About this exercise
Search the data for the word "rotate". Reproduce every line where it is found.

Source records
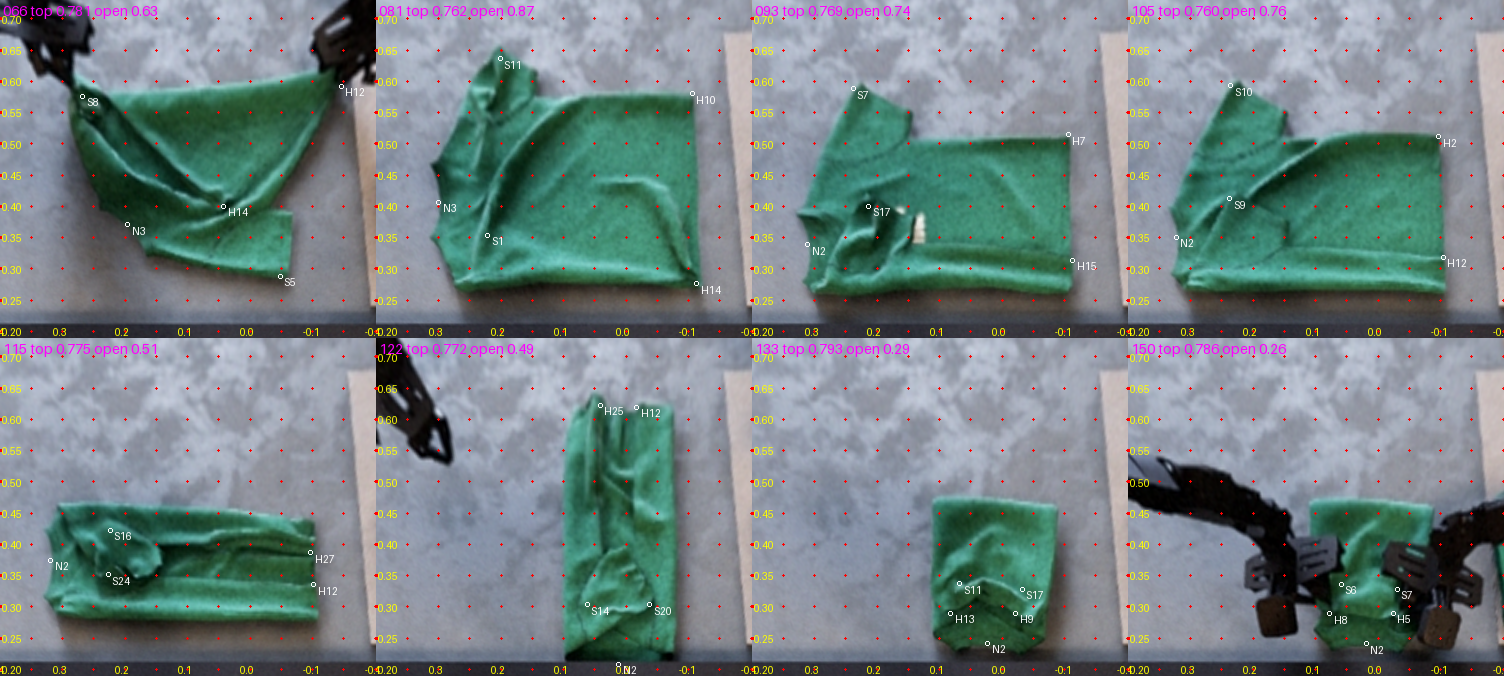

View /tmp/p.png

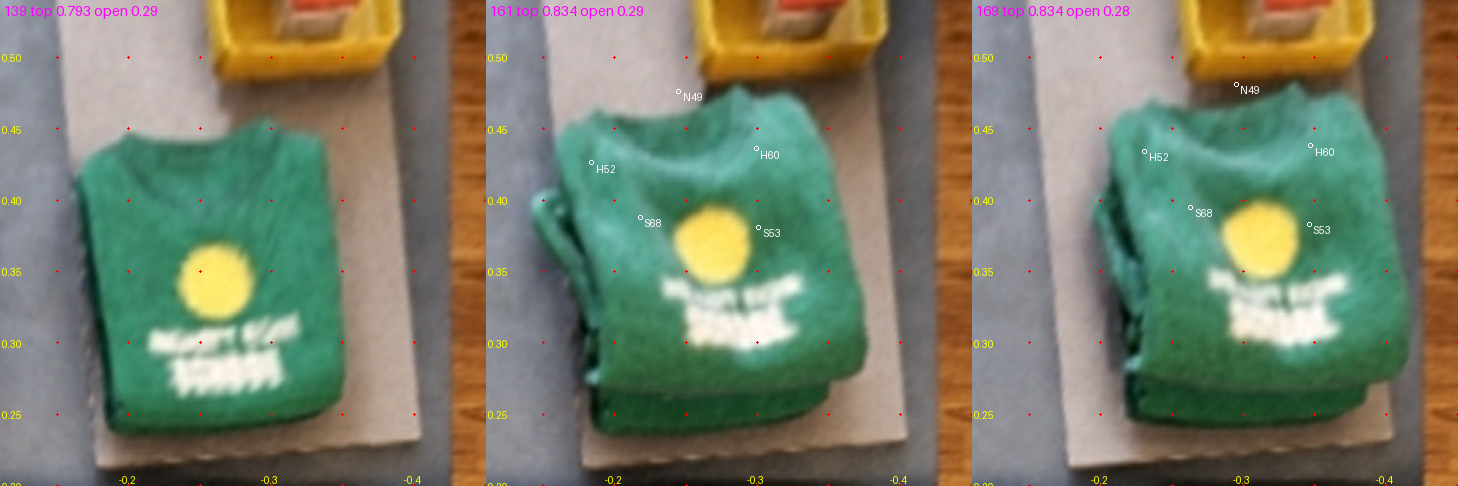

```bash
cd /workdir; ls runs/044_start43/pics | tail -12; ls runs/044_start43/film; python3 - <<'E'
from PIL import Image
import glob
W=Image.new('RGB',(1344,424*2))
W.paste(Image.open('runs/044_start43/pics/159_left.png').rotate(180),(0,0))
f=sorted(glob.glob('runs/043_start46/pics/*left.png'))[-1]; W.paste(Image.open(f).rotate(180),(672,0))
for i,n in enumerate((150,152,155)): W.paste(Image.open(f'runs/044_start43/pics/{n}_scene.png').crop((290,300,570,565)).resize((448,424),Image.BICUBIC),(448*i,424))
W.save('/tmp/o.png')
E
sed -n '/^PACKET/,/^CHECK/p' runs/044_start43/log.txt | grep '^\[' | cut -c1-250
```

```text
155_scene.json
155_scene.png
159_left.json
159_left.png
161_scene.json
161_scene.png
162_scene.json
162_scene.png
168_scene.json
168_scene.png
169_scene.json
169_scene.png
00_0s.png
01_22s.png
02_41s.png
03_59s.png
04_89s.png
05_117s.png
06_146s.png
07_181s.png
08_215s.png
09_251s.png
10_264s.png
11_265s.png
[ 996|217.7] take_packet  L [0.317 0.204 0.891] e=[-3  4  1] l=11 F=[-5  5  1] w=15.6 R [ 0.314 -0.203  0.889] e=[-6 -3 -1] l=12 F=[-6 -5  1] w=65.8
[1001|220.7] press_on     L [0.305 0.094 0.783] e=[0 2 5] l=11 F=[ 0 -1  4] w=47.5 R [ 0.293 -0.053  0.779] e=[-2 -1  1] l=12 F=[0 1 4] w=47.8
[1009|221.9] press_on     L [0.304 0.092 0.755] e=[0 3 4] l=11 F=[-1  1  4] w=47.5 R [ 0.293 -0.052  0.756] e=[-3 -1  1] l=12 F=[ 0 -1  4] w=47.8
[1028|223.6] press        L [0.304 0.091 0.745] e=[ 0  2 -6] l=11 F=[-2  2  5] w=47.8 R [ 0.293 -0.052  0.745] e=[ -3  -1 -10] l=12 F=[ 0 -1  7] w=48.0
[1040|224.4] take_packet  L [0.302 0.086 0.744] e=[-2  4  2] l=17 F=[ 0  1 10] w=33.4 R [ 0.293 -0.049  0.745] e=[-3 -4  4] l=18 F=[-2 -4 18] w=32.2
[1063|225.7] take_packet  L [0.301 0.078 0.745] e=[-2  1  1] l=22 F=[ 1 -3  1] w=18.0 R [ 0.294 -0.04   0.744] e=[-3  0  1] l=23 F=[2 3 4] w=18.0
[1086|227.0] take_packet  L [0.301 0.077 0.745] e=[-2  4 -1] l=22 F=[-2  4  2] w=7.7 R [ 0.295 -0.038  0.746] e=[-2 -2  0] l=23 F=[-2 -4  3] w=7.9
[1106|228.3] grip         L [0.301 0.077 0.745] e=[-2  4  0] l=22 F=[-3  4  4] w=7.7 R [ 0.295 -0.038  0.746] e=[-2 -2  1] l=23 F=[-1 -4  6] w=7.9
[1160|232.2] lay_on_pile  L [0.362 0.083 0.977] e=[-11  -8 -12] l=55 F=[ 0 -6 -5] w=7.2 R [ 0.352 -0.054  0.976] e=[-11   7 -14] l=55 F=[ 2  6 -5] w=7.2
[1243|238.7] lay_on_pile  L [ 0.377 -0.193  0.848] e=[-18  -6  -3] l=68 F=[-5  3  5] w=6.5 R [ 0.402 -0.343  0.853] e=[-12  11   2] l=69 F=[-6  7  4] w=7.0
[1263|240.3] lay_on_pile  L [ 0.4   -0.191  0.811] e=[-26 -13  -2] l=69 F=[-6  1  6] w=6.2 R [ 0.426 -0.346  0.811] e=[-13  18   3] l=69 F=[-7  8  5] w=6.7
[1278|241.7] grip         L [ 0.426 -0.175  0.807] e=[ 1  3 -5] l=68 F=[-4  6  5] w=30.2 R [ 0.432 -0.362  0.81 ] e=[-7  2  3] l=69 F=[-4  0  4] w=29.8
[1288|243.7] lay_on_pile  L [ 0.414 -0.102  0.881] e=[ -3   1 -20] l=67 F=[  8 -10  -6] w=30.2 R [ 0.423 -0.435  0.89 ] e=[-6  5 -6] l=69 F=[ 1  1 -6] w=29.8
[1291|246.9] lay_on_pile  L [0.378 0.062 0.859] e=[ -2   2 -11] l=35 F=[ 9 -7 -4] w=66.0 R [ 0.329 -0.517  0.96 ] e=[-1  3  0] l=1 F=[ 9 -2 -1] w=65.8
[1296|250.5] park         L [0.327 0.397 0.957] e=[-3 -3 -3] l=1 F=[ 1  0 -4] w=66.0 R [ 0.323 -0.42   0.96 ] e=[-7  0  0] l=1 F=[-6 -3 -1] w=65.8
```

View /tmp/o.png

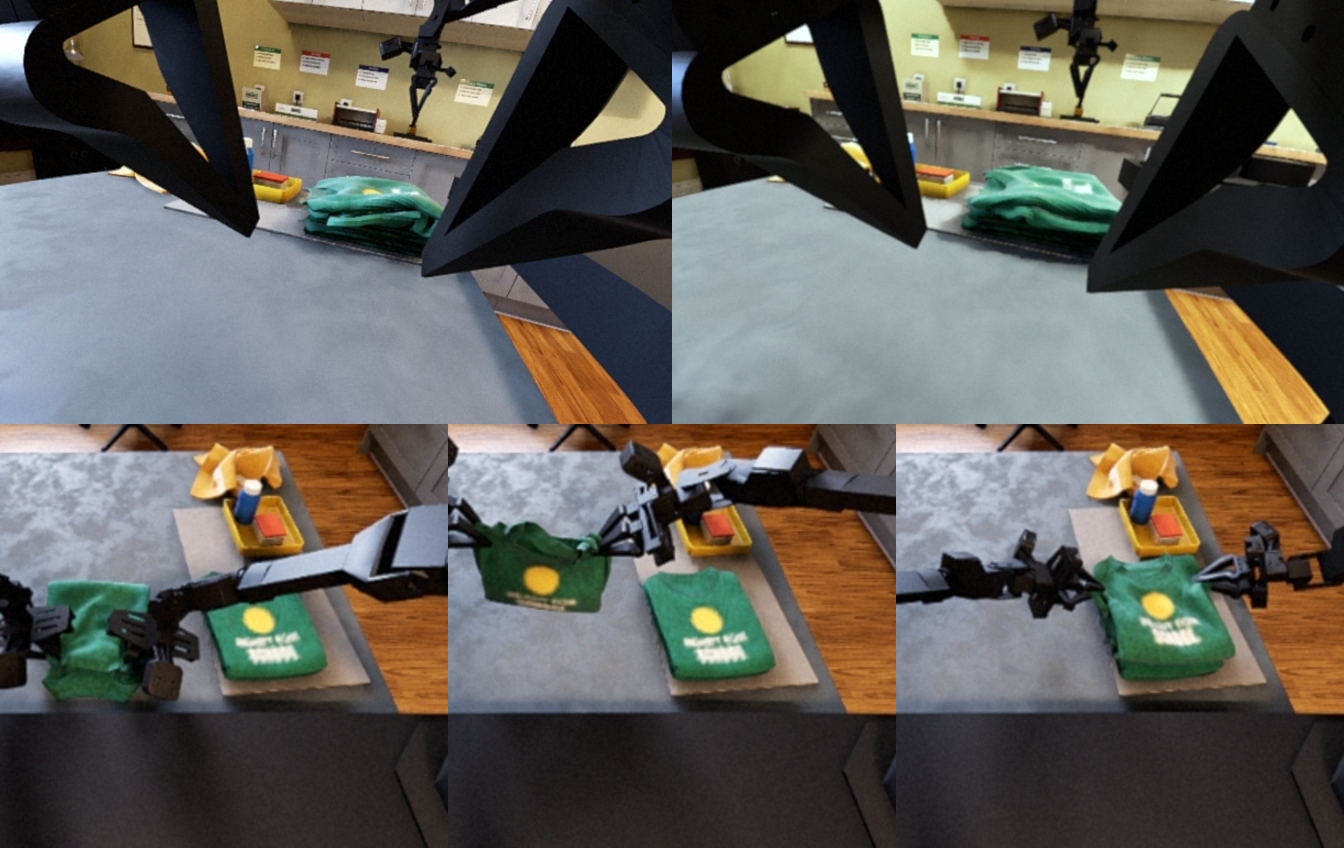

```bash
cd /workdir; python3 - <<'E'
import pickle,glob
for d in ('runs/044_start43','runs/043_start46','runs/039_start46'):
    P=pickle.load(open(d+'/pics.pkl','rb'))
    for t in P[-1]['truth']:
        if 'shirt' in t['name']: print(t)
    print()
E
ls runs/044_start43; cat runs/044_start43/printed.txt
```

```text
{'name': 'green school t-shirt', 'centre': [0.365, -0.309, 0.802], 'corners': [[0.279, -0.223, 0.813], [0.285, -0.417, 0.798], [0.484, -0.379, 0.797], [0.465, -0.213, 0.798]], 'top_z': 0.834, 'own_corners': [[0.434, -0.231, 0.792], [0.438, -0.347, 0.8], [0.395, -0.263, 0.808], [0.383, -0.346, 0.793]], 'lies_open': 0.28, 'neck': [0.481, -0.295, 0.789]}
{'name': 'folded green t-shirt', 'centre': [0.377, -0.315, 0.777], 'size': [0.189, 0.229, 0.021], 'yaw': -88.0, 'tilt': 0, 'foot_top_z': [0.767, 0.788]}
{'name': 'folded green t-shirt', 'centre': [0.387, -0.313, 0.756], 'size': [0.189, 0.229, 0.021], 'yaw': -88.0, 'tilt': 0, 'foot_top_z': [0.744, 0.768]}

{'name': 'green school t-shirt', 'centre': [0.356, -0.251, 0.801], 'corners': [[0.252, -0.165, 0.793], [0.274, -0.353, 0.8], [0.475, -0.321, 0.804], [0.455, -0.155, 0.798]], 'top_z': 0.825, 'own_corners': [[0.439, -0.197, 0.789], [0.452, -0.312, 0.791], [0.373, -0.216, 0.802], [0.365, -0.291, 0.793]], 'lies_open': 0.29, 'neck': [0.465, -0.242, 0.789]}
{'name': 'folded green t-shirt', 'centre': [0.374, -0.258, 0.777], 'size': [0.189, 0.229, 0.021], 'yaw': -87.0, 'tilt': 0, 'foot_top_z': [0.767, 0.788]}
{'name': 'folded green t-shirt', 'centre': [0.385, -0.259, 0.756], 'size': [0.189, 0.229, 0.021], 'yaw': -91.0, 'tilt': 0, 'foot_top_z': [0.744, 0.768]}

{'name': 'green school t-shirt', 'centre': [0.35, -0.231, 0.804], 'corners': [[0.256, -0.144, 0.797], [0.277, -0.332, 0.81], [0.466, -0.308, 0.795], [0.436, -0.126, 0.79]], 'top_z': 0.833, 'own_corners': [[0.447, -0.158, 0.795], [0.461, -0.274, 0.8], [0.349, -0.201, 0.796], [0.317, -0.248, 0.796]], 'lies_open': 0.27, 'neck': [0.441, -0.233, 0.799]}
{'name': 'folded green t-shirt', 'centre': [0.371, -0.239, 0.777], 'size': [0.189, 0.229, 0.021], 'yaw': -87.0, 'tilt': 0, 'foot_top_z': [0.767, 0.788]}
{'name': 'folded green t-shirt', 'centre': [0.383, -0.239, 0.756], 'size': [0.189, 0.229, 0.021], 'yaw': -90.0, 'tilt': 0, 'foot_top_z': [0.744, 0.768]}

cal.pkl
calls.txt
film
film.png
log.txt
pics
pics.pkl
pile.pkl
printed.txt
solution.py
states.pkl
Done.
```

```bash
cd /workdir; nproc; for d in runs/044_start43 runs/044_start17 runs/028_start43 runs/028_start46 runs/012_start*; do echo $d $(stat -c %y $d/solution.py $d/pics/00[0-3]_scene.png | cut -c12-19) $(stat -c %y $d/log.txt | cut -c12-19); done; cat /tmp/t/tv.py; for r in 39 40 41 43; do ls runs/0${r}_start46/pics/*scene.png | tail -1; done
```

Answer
W.paste(Image.open('runs/044_start43/pics/159_left.png').rotate(180),(0,0))
f=sorted(glob.glob('runs/043_start46/pics/*left.png'))[-1]; W.paste(Image.open(f).rotate(180),(672,0))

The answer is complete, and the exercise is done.